I'm working on the solution of the equation
$$\tan^2u\partial^2_u y_2 + (2+\tan^2u)\tan u \partial_u y_2 -a^2\lambda_2y_2 – n^2(1+\cot^2u)y_2 = 0.$$
It is possible to write the above equation in terms of the Sturm-Liouville operator by just multiplying the equation by $\cos u$:
\begin{align*}
\sin u \tan u \partial^2_u y_2 + (\cos u \tan u + \sec^2 u \sin u)\partial_u y_2 – \cos u(a^2\lambda_2 + n^2(1+\cot^2u))y_2 = 0\\
\implies \partial_u (\sin u \tan u \partial_u y_2) – \cos u (a^2\lambda_2 + n^2(1+\cot^2u))y_2 = 0.
\end{align*}
Now, let $\eta = \sin u$, hence,$$
\frac{\partial}{\partial u} = \frac{\partial\eta}{\partial u}\frac{\partial}{\partial\eta} = \cos u \frac{\partial}{\partial\eta}.
$$
The last equation becomes
\begin{align*}
\cos u \partial_\eta \left(\eta^2\partial_\eta y_2\right) – \cos u (a^2\lambda_2y_2 + n^2(1+\cot^2u))y_2 &= 0\\
\implies \left(\eta^2\partial_\eta y_2\right) -\left(a^2\lambda_2 + n^2\left(1+\frac{\cos^2 u}{\sin^2 u}\right)\right)y_2 &= 0,
\end{align*}
but, since $\sin u = \eta,$ it implies that $\cos u = \sqrt{1-\eta^2}$ by trigonometric relations.

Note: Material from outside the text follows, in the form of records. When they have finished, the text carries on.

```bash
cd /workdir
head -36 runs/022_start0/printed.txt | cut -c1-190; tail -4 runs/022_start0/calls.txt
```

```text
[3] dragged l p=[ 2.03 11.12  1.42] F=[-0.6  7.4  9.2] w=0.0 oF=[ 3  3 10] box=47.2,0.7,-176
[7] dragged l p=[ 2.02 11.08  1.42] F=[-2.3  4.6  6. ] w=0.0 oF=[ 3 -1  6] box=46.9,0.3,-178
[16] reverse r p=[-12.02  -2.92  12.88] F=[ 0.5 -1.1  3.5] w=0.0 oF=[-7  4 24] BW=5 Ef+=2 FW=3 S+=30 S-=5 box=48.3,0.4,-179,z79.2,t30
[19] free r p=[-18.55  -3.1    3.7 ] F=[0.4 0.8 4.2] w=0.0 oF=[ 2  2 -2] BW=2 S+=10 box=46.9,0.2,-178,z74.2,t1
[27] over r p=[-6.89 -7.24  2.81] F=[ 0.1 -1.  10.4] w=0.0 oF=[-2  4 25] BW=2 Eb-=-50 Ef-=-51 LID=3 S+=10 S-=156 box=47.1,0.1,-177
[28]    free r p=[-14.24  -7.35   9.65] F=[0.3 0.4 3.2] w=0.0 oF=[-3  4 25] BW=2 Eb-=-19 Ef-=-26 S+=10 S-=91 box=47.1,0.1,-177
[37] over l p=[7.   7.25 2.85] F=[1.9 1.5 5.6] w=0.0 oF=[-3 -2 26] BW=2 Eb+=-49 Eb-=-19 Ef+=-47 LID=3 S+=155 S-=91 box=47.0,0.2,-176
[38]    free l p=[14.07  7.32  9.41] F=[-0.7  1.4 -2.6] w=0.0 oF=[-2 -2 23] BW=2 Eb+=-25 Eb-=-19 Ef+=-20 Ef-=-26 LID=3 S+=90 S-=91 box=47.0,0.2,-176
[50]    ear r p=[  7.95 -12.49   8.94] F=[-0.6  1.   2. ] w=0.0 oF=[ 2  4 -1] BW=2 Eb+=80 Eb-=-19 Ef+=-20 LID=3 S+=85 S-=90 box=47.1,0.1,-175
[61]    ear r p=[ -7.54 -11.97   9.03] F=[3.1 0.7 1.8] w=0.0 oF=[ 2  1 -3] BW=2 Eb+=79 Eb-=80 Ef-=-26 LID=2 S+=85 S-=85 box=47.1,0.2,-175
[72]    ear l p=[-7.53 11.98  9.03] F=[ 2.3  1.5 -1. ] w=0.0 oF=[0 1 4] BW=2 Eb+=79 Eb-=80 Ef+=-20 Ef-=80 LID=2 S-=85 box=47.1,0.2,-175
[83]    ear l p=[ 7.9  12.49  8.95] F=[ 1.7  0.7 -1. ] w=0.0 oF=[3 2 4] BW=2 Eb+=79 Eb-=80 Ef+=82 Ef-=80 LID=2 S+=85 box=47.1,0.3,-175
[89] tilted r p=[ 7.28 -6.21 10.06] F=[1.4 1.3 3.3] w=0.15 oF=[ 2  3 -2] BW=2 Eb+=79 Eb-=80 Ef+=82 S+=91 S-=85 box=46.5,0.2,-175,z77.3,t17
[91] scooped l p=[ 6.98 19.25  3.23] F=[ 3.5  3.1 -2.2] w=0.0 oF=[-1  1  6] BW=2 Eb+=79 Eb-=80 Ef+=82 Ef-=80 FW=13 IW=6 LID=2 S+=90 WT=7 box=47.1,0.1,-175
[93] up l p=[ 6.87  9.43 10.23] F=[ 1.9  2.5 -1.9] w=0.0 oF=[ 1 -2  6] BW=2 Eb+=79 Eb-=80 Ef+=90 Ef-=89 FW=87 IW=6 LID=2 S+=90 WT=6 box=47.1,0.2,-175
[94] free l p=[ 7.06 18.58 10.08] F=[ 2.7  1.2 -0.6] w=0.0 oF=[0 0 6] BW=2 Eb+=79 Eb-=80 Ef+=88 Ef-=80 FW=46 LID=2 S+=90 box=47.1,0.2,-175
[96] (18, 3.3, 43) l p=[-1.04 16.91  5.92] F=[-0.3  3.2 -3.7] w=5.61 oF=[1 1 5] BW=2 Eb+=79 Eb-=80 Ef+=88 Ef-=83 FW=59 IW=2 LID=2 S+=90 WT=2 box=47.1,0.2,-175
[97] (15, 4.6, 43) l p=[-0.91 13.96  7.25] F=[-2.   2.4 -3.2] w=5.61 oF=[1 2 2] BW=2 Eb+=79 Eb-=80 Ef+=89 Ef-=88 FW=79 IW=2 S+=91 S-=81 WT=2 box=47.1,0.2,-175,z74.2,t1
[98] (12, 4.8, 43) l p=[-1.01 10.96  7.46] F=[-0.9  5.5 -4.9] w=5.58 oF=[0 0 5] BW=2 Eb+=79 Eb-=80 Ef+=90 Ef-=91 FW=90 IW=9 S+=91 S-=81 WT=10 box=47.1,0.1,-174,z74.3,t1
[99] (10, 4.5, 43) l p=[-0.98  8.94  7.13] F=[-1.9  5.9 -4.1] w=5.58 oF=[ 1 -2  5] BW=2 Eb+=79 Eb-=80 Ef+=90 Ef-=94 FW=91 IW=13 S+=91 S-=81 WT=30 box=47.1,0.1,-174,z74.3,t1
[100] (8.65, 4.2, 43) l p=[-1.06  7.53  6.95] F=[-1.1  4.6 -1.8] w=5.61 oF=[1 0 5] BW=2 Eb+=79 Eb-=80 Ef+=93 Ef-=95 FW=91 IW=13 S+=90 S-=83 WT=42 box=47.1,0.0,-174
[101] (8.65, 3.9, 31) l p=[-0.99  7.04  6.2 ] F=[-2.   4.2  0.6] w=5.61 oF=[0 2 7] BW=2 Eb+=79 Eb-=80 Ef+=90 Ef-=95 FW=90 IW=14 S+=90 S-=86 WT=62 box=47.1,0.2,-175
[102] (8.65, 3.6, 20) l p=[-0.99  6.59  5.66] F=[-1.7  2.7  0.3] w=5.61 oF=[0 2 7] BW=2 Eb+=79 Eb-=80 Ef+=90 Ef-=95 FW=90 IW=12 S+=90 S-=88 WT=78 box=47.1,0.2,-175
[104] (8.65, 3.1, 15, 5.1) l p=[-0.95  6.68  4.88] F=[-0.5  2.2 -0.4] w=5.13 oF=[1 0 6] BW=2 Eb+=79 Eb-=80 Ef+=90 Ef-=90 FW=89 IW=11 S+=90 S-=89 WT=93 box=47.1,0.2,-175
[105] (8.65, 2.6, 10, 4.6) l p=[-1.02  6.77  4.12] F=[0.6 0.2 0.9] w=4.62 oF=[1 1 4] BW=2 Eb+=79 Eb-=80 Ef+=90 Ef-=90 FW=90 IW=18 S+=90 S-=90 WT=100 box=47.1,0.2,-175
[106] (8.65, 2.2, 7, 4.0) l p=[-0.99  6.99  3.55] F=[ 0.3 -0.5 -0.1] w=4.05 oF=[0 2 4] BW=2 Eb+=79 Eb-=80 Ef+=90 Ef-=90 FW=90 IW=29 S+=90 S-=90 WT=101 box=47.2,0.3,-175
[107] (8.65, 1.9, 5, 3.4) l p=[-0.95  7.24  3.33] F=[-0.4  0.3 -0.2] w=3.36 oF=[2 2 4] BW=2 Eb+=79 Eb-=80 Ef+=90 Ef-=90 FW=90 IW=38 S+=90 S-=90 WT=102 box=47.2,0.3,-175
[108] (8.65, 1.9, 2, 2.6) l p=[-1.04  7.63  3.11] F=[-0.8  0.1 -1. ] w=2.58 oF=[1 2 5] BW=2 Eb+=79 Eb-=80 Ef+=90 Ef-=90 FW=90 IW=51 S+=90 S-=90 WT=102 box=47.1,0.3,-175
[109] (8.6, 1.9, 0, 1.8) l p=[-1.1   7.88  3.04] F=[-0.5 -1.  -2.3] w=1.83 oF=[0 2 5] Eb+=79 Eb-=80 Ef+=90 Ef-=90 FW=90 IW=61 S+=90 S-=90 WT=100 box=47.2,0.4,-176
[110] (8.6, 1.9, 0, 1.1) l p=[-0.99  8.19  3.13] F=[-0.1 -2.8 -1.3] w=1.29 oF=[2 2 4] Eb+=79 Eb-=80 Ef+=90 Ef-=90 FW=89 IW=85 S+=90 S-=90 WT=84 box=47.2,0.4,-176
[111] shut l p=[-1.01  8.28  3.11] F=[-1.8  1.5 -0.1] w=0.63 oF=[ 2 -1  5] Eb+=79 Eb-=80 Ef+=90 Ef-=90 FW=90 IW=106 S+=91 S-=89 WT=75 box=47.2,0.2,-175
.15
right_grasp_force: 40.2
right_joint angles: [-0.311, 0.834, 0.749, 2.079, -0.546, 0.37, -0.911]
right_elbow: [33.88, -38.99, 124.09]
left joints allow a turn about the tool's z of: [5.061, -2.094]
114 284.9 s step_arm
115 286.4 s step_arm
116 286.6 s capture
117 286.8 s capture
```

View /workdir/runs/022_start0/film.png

Thus,
\begin{align*}
\partial_\eta \left(\eta^2\partial_\eta y_2\right) -\left(a^2\lambda_2 + n^2\left(1+\frac{1-\eta^2}{\eta^2}\right)\right)y_2 &= 0\\
\implies \partial_\eta \left(\eta^2\partial_\eta y_2\right) -\left(a^2\lambda_2 +\frac{n^2}{\eta^2}\right)y_2 &= 0
\end{align*}
Now, the problem is reduced to solve this last ODE, which I can see something similar to the associated Legendre ODE or Bessel ODE. The last one seems to be more plausible when we apply the change of variables $x=n/\eta$. By making this change, the equation becomes
$$ x^2\partial^2_x y – (a^2\lambda_2 + x^2)y = 0$$
I want to reduce the equation to a known one to avoid the Frobenius method, but if it is not possible, I'm ok with that.
If possible, how can I write this last equation as a Bessel-type ODE?
Any help/idea of substitution will be very appreciated. Thanks in advance
Best Answer
You are almost done: the substitution $y(x)=\sqrt xz(x)$ in the equation \begin{equation} x^2\partial^2_x y(x) - (a^2\lambda_2 + x^2)y(x) = 0 \end{equation} gives \begin{equation} x^2\partial^2_x z(x)+x\partial_x z(x) - (a^2\lambda_2 +\frac14 +x^2)z(x)=0 \end{equation} which is a modified Bessel equation. The solutions are then a linear combination of the functions $K_{\sqrt{a^2\lambda_2+1/4}}(x)$ and $I_{\sqrt{a^2\lambda_2+1/4}}(x)$.
The idea of this substitution comes from the remark that the equation has exponential solutions for $x\to\infty$. If we expect that it is equivalent to a Bessel equation, the known asymptotic behavior of the Bessel functions ($x^{-1/2}\exp(\lambda x)$) suggests the change of function.